A learning rate reduces how much you adjust your weights and biases. Let's use a learning rate of 0.001 and see what the result is.

m = 5
b = 10
learning_rate = 0.001
 
gradient_m = []
gradient_b = []
for i in range(len(x)):
    y_pred = feedforward(x[i], m, b)
    dLdm, dLdb = backpropogate(y_pred, y[i], x[i])
    gradient_m.append(dLdm)
    gradient_b.append(dLdb)
 
dLdm, dLdb = np.array(gradient_m).mean(), np.array(gradient_b).mean()
print(
    f"learning_rate * dLdm: {learning_rate * dLdm:.4f}; learning_rate * dLdb: {learning_rate * dLdb:.4f}\n"
)
 
m = m - learning_rate * dLdm  # multiply by the learning rate to reduce the adjustment
b = b - learning_rate * dLdb  # multiply by the learning rate to reduce the adjustment
 
print(f"m: {m:.4f}; b: {b:.4f}")
learning_rate * dLdm: -1.5441; learning_rate * dLdb: -0.1424

m: 6.5441; b: 10.1424

That is much better. We slightly increase m and b. We can also see that we will need to repeat this a bunch of times to get close to the true values. So let's write a training loop and do this 10,000 times.

m = 5
b = 10
learning_rate = 0.001
 
for j in range(10000):
    gradient_m = []
    gradient_b = []
    for i in range(len(x)):
        y_pred = feedforward(x[i], m, b)
        dLdm, dLdb = backpropogate(y_pred, y[i], x[i])
        gradient_m.append(dLdm)
        gradient_b.append(dLdb)
 
    m = m - 0.001 * np.array(gradient_m).mean()
    b = b - 0.001 * np.array(gradient_b).mean()
 
print(f"m: {m:.4f}; b: {b:.4f}")
m: 11.2349; b: 25.0117
x_pred = np.arange(0, 20, 1)
y_pred_nn = m * x_pred + b
 
fig, ax = plt.subplots()
 
ax.scatter(x, y)
ax.plot(y_pred_nn, c="red", label="NN prediction")
 
ax.legend()

Fitted neural network prediction line.

And there we have it. A simple neural network (basically a perceptron) from scratch.

Let's visualise gradient descent

The code below will plot the loss function, and plot a path of the loss over the first few steps of our gradient descent algorithm. Note with the slightly higher learning rate the loss jumps around a bit but slowly converges to the minimum. With the lower learning rate, we gently slide down the parabola to the minimum. This demonstrates why tuning the learning rate is so important when training neural networks.

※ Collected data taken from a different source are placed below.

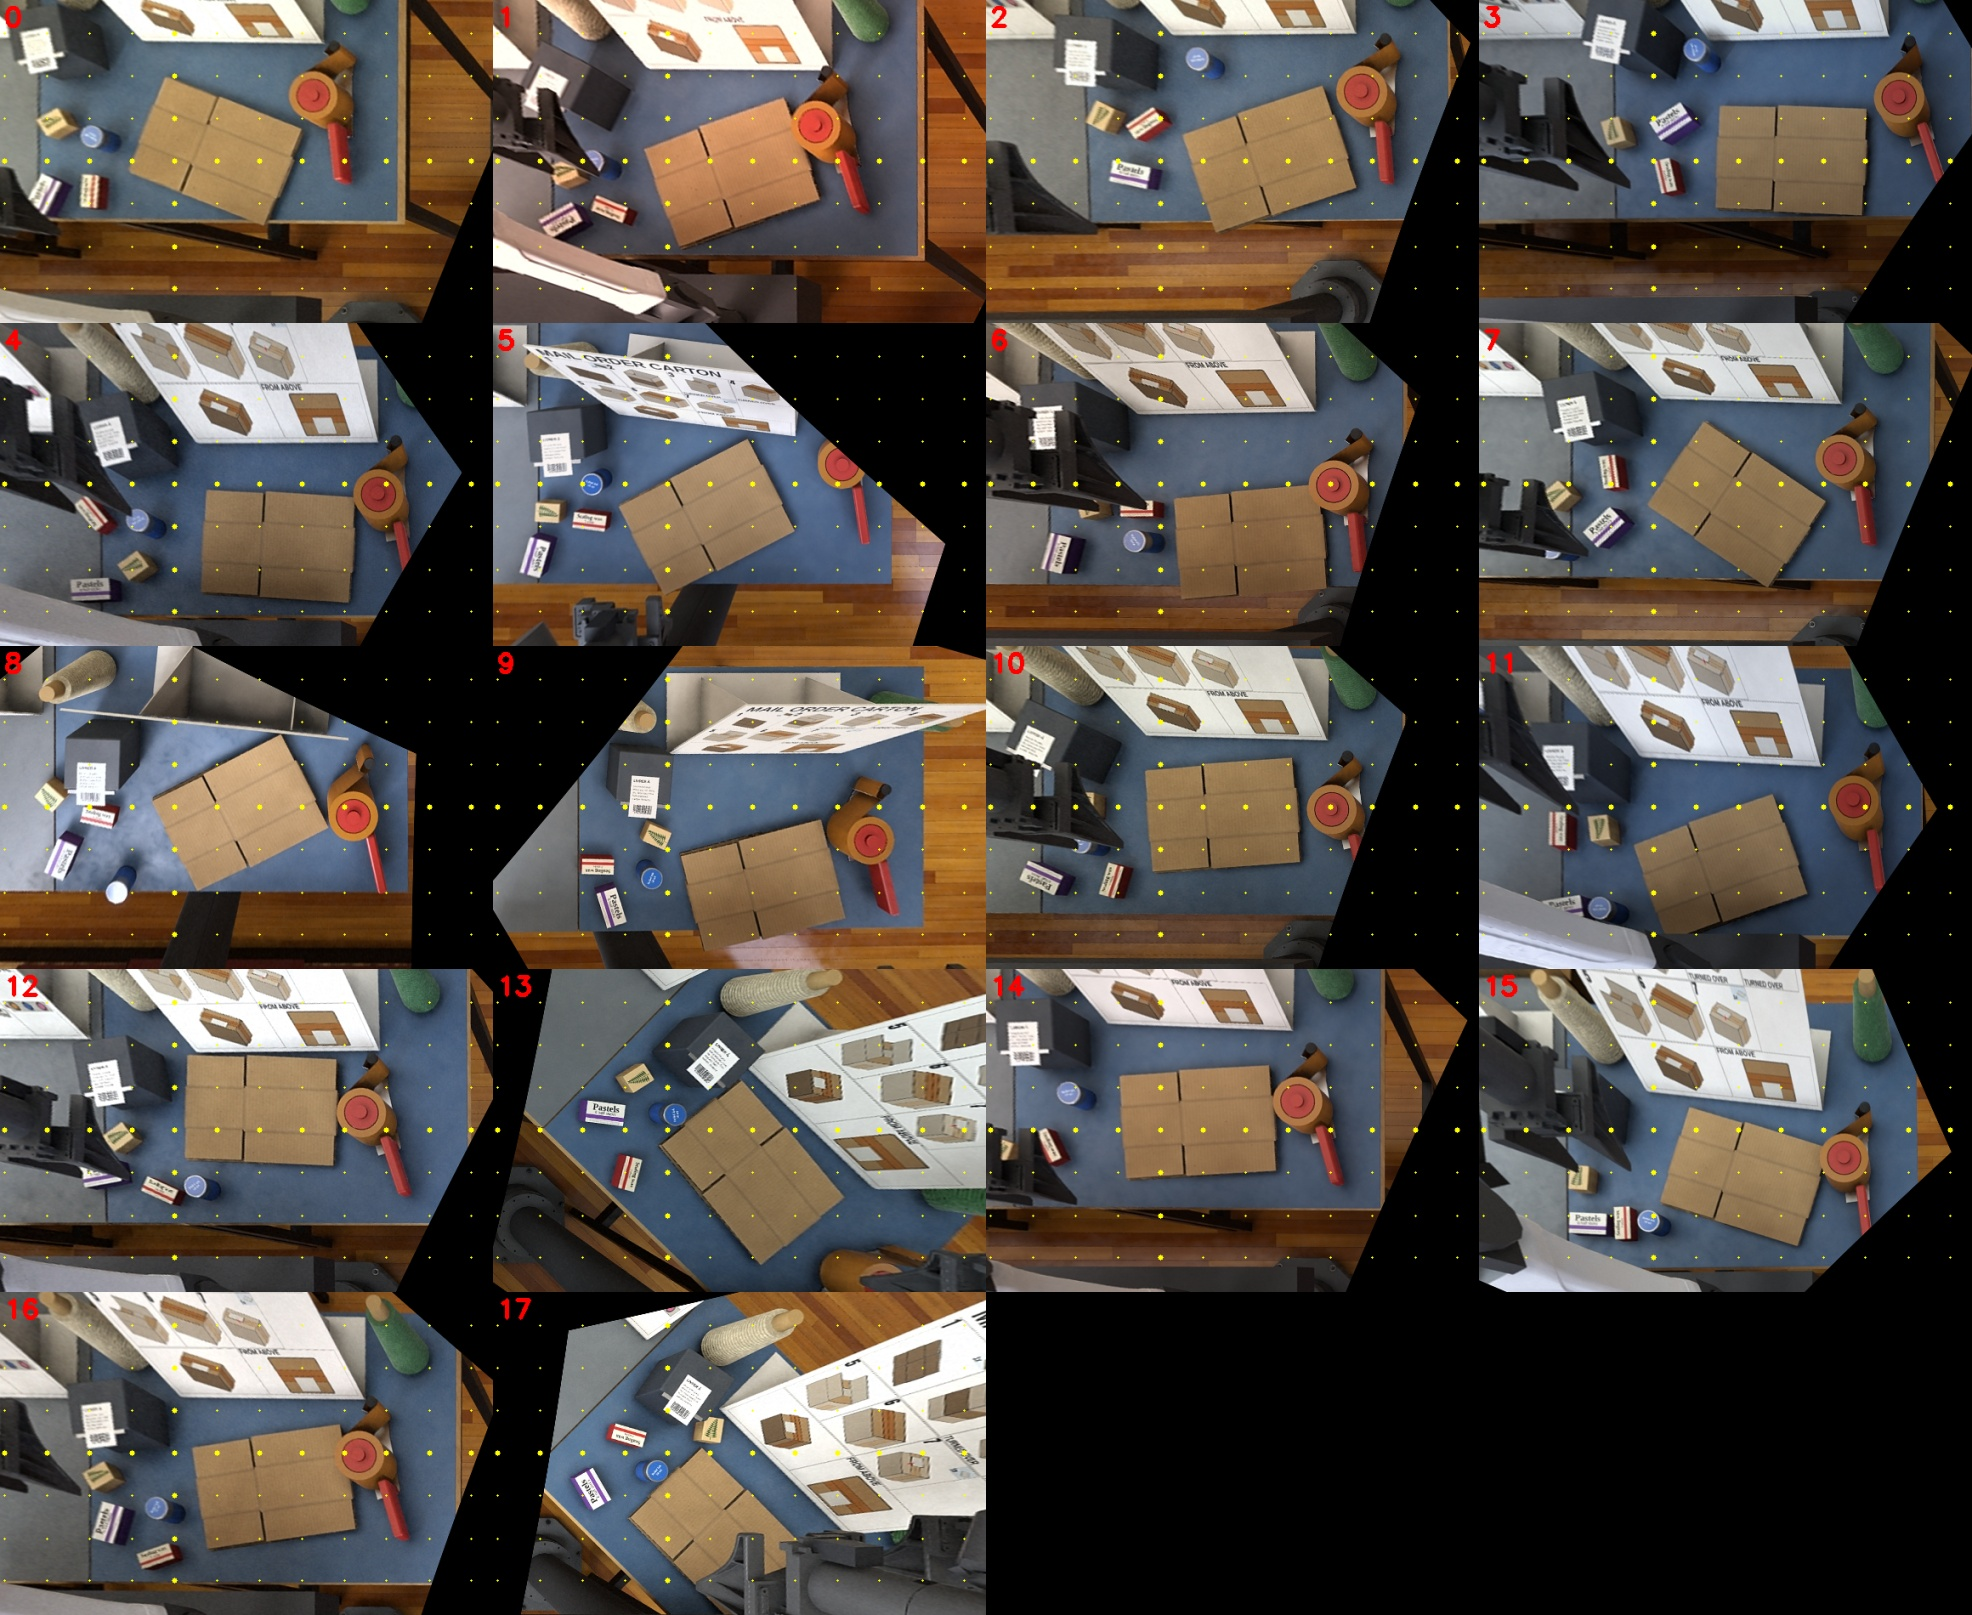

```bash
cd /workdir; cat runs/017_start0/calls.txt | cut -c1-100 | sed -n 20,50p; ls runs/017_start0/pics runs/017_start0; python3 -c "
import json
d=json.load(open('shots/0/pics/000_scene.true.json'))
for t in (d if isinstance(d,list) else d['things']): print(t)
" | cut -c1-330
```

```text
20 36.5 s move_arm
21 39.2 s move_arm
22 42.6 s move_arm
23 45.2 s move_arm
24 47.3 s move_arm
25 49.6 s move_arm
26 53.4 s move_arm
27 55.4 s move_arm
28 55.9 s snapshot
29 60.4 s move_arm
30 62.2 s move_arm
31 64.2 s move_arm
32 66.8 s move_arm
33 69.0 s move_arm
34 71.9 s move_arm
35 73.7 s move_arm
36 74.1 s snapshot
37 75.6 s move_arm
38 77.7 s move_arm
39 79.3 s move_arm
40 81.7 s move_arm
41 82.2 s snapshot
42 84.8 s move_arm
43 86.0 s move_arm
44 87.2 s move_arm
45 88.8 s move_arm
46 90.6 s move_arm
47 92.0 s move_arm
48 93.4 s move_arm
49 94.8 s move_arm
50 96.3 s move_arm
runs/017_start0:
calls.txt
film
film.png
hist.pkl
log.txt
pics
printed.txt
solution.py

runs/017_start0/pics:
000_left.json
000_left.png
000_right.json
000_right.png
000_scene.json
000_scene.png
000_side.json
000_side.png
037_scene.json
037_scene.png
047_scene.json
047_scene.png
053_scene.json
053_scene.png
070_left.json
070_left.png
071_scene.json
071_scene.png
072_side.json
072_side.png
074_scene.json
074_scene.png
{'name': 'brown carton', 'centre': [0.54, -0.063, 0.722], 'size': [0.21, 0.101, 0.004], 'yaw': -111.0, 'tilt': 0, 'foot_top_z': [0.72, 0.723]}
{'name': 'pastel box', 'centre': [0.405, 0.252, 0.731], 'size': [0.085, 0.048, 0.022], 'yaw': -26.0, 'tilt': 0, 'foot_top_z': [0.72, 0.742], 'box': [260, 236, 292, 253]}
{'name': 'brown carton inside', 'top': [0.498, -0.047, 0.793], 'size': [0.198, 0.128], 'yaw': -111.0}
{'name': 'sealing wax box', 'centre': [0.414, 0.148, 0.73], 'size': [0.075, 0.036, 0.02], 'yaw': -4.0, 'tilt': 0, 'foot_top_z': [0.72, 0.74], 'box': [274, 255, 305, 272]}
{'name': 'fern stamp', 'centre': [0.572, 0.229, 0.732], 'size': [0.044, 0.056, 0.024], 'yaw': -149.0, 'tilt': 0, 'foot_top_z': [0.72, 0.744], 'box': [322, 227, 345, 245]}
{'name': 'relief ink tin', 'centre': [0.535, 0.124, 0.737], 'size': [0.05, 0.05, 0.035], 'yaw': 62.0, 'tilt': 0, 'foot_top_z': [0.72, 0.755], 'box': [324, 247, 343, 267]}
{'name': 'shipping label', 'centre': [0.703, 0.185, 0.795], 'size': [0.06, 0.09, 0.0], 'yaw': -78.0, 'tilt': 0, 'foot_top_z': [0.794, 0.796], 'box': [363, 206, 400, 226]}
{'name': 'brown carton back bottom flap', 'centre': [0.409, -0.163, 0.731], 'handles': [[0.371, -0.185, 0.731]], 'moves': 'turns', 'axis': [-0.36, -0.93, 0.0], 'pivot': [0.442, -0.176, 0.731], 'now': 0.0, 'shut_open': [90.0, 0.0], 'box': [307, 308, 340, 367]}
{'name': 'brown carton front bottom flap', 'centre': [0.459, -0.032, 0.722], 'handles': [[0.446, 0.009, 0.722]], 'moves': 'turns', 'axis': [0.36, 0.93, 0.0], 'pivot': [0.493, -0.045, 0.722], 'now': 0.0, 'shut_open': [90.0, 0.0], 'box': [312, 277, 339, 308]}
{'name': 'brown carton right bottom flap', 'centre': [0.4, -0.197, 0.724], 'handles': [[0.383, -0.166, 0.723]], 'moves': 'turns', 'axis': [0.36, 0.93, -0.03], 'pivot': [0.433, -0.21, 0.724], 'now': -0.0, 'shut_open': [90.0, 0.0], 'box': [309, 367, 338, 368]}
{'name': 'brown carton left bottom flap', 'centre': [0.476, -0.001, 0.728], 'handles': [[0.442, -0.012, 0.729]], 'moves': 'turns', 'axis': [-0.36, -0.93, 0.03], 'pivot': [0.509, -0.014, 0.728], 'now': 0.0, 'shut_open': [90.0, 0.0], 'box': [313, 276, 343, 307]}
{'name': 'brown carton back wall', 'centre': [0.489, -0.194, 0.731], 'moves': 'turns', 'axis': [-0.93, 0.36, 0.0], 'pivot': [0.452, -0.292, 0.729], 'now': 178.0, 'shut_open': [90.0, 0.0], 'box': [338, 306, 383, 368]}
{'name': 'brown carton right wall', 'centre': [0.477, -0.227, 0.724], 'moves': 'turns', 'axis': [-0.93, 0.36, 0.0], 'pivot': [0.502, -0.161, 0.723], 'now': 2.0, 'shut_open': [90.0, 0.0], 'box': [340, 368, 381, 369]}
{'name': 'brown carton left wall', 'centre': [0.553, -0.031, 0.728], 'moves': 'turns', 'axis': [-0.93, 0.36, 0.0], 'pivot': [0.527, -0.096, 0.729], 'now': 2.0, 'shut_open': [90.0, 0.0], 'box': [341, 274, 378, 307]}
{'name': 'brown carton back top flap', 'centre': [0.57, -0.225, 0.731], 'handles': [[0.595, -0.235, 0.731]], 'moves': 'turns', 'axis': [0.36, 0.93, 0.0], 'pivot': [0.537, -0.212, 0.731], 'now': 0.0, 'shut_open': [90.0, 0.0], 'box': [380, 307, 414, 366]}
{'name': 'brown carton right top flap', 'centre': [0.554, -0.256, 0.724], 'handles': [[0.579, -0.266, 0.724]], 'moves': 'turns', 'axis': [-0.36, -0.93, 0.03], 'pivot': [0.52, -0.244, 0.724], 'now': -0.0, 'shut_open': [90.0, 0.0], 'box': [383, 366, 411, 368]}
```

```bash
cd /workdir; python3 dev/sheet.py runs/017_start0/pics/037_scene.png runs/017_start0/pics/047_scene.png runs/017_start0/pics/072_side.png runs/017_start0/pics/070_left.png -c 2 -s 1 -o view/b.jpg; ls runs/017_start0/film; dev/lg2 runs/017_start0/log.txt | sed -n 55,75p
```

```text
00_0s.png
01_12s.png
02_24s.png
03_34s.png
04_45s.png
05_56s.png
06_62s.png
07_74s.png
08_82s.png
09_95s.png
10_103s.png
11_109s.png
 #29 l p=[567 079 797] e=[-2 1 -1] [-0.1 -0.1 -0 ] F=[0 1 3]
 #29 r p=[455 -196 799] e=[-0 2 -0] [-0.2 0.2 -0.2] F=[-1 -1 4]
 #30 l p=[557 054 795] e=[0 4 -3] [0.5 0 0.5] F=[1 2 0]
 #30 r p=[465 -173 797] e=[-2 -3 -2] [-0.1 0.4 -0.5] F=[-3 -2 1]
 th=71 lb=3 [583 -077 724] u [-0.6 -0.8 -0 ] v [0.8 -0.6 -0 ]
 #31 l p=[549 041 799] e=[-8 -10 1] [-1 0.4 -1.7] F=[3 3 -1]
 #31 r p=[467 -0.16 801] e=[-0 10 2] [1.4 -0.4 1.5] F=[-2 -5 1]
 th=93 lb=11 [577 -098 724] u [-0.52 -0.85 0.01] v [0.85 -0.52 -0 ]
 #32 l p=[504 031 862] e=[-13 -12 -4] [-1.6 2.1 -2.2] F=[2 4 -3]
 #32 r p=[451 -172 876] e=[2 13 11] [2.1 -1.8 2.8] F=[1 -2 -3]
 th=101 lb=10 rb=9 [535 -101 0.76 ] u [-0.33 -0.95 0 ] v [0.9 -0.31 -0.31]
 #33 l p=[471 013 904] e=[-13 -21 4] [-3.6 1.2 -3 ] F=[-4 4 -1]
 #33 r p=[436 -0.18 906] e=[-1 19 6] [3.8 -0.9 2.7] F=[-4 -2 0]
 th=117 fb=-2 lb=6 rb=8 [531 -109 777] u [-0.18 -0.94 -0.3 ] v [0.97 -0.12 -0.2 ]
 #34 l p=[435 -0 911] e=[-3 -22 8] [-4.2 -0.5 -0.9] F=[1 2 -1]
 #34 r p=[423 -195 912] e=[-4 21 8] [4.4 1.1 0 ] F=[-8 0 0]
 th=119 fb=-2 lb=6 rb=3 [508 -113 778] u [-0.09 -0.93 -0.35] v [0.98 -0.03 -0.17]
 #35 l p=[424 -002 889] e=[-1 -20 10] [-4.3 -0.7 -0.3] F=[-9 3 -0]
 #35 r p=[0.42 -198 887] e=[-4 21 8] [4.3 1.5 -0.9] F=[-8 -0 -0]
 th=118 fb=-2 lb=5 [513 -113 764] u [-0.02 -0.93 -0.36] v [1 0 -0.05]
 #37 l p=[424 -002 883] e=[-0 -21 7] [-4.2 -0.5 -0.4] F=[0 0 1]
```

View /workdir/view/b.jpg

x_plot = np.repeat(x[0], 20)
y_plot = np.repeat(y[0], 20)
 
m_plot = np.arange(0, 20)
b_plot = np.arange(15, 35)
 
fig, ax = plt.subplots(1, 2)
 
m = 5
b = 5
learning_rates = [0.003, 0.001]
 
for i, learning_rate in enumerate(learning_rates):
    losses = []
    y_preds = []
 
    for j in range(10):
        y_pred = feedforward(x[0], m, b)
        y_preds.append(y_pred)
        dLdm, dLdb = backpropogate(y_pred, y[0], x[0])
        m = m - learning_rate * dLdm[0]
        b = b - learning_rate * dLdb[0]
        losses.append((y_pred - y[0]) ** 2)
 
    ax[i].plot(x_plot * m_plot + b_plot, (x_plot * m_plot + b_plot - y_plot) ** 2)
    ax[i].plot(y_preds, losses, marker="o", c="r", linestyle="dashed", label=f"learning rate: {learning_rate}")
 
    ax[i].legend()

Plot showing the loss function parabola and the path taken by gradient descent with two different learning rates.

Conclusion

I hope this short article sheds some light on the basic ideas of neural networks. To take your learning a bit further, I recommed you try some of the following:

  • Change the initial weights and see what happens. Plot the loss function.
  • Look at the scatter plot of the data. Is a straight line optimal? Fit an alternative regression and try to rewrite the forward pass, back propogation, and training loop.
  • Add another weight and bias (this is now moving closer to a neural network, the two perceptrons would form the hidden layer). See the impact. Consider the regression formula now. What is the difference? What does the new regression formula mean? Does it have any advantages over just one weight and bias.
  • Add another input and rethink what is happening. What does the regression mean now?

If you'd like to see a more advanced neural network implemented in numpy only, refer to the Tryangle source code and have a look at the ensemble module.